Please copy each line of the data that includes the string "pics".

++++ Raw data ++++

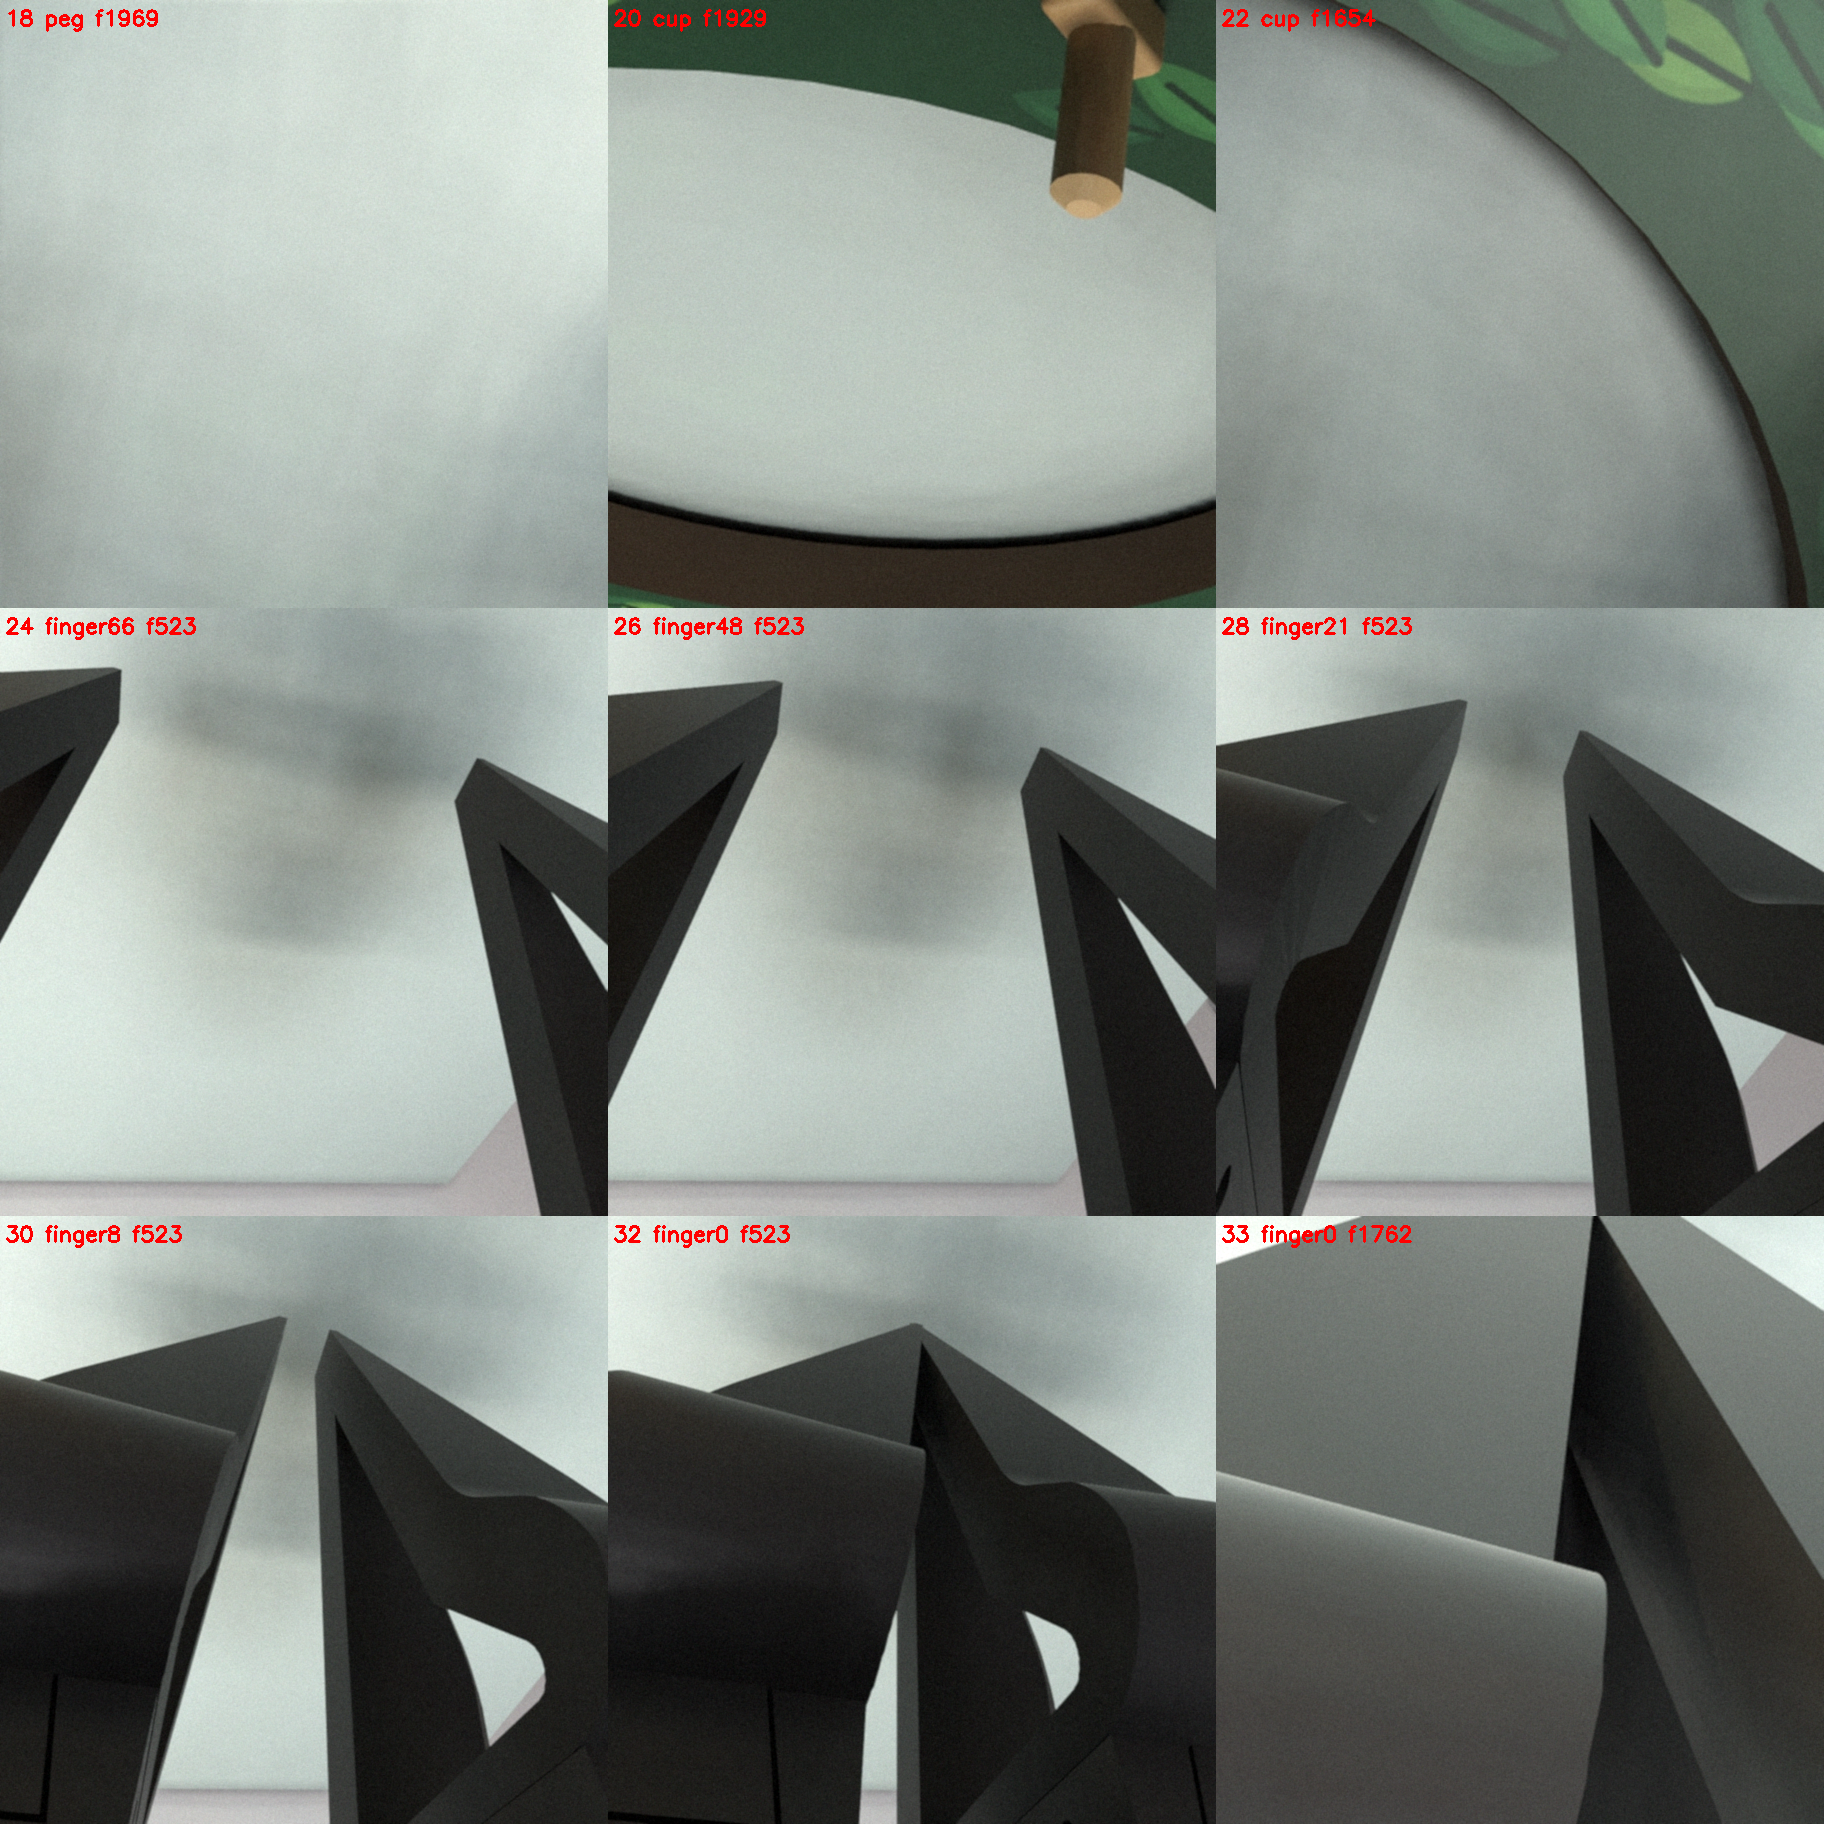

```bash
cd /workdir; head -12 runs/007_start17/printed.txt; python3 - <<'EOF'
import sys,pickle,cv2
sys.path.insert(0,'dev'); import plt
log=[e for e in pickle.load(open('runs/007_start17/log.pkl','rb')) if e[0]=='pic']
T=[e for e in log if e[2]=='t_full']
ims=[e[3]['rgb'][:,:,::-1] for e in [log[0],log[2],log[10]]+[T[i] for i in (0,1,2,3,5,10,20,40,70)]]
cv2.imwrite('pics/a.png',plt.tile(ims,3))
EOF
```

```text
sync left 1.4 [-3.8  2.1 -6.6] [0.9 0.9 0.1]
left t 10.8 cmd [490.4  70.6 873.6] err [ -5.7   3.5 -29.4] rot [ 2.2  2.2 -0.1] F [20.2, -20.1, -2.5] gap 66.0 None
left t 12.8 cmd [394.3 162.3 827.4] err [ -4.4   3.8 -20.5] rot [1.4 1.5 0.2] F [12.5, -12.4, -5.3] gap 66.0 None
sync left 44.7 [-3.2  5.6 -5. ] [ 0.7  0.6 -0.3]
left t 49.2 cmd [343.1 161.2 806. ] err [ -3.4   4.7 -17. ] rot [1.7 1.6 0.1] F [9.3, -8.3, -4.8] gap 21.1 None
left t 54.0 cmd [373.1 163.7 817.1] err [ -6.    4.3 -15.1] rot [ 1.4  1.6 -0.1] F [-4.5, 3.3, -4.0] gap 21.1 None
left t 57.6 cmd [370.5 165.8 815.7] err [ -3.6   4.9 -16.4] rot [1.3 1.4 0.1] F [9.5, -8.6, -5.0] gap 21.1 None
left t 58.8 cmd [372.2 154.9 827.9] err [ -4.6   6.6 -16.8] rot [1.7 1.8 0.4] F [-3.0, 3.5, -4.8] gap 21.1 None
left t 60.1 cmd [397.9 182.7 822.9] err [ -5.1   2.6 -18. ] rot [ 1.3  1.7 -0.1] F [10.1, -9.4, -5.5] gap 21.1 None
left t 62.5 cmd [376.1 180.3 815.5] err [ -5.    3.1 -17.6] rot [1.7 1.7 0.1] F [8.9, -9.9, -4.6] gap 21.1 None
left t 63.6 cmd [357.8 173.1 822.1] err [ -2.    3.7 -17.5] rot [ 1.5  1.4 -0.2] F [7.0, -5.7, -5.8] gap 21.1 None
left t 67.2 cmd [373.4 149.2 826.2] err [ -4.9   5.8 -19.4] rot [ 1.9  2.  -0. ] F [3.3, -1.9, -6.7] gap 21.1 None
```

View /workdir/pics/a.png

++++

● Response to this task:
cv2.imwrite('pics/a.png',plt.tile(ims,3))
View /workdir/pics/a.png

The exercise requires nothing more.